I have talked a lot recently about intermittent fasting, and have read and reviewed two excellent books on the subject. Simply put, it is one of the best things that you can do to improve your health and produce benefits that are both seen and unseen. Fasting is a perfect complement to the strength training that you do at Total Results, because your body needs a reason to continue to build and maintain muscle while you slightly reduce your caloric intake with very little effort. It is really not as difficult to do as most people think; it only involves not eating for slightly longer stretches of time than you are generally accustomed. Just because you are fasting more doesn't mean you have to deny yourself certain foods; this is why restrictive diets don't work over the long term. Intermittent fasting is not a diet, it is a lifestyle modification. Everyone's lifestyle and schedule is a little different, but you can adapt your approach to fit your life. That will give you the best chance to succeed.

Physical movement in between sessions is a good thing. We are human beings, and I don't believe we were meant to sit around all day. How active you should be between Total Results workouts is dependent on a few factors: whether you perform one or two sessions per week, what additional activities you pursue, how well you sleep (more on this to come), and what it is that you ultimately hope to achieve. Total Results clients may come once per week due to cost, distance traveled, schedule limitations, or because they were not properly recovering with two sessions per week. Those that exercise more intensely will require a longer recovery period, especially if they are more active between sessions. A client that pursues Total Results strength training in order to improve their golf game or to optimize sports performance will likely have more finite recovery ability, due to increased activity. Charting workout performance by the instructor is critical, but this also requires the client to listen to their body. As one gets stronger and fitter, they will become more in tune when something feels off. Don't ignore this signal! Also, forget about the idea of getting 10,000 steps in per day. It may be fun to track, but that number is completely arbitrary and won't translate into any meaningful physiological change. Remember, there is a fine line between being active and overdoing it.

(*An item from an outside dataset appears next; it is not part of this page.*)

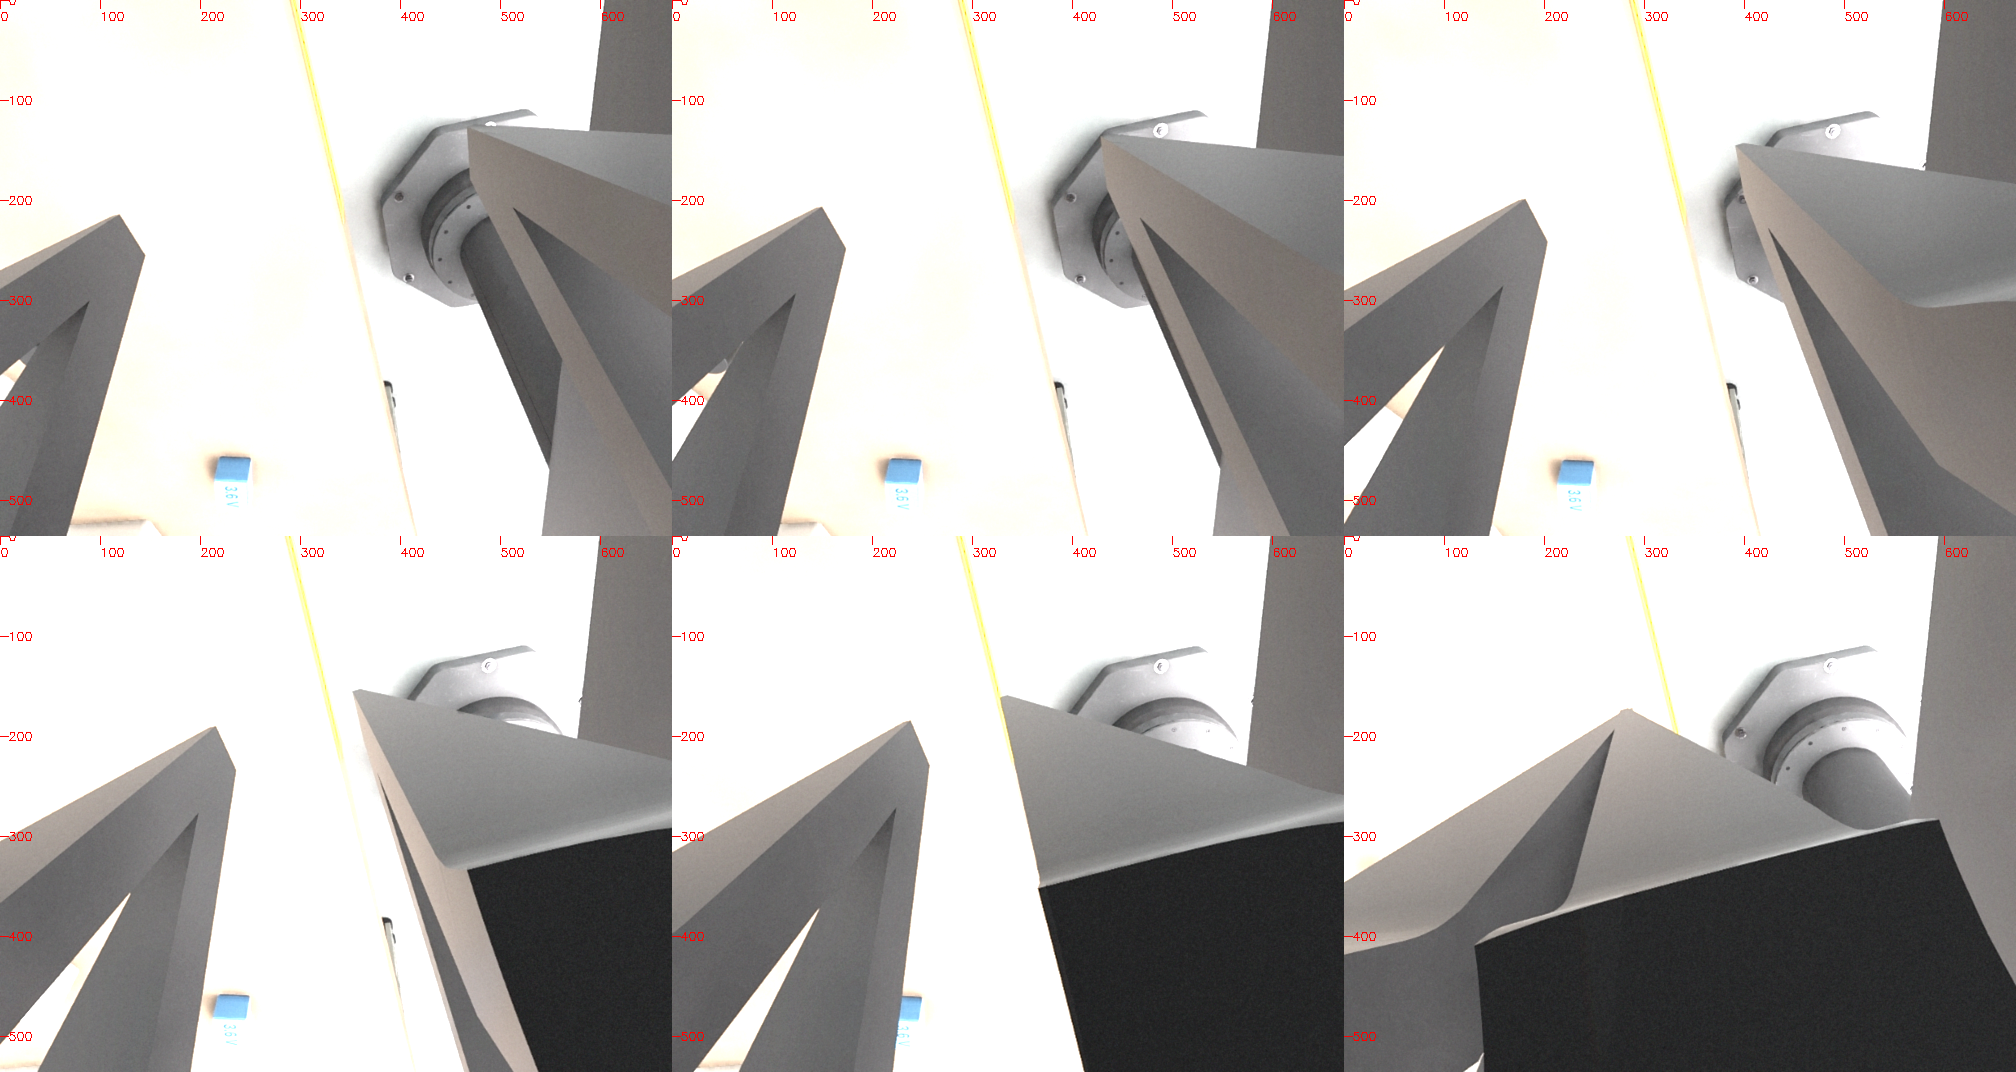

Proper restful sleep is essential, in fact you can't have any sustained period of progress without it. You can buck the trend for a while with caffeine, but sooner or later your workout performance will grind to a halt if you don't get enough sleep. I have mentioned this in previous articles, but setting a consistent bedtime and wake time is just as important for adults as it is for teenagers. If your body clock is all over the place, or if you're exposing yourself to too much artificial light (in the form of electronics) in the evening hours just before bed, your body will not produce the necessary melatonin required for falling asleep. Strive to get between 7 and 9 hours of sleep consistently throughout the week. I find that meditating in the evening hours helps me not only to "power down", but also to manage stress, and it does not require a huge time commitment. Practicing mindfulness at some point throughout the day will help you to become more self-aware, which is always a good thing. Finally, try to read and learn new things; this will help you to keep an open mind and will make you a more effective learner at Total Results. Our workouts are an educational experience, but they don't take place in a traditional classroom setting.

These are some suggestions to focus on in between workouts. If you develop the right mindset, give your best effort, and live well, positive results will come. They may not happen immediately, but remember that this is a process. If you fall off track a little, don't beat yourself up over it. Look at it as a temporary defeat rather than a failure, and learn from it. We just want you to get one percent better each day. You are in control of your own destiny.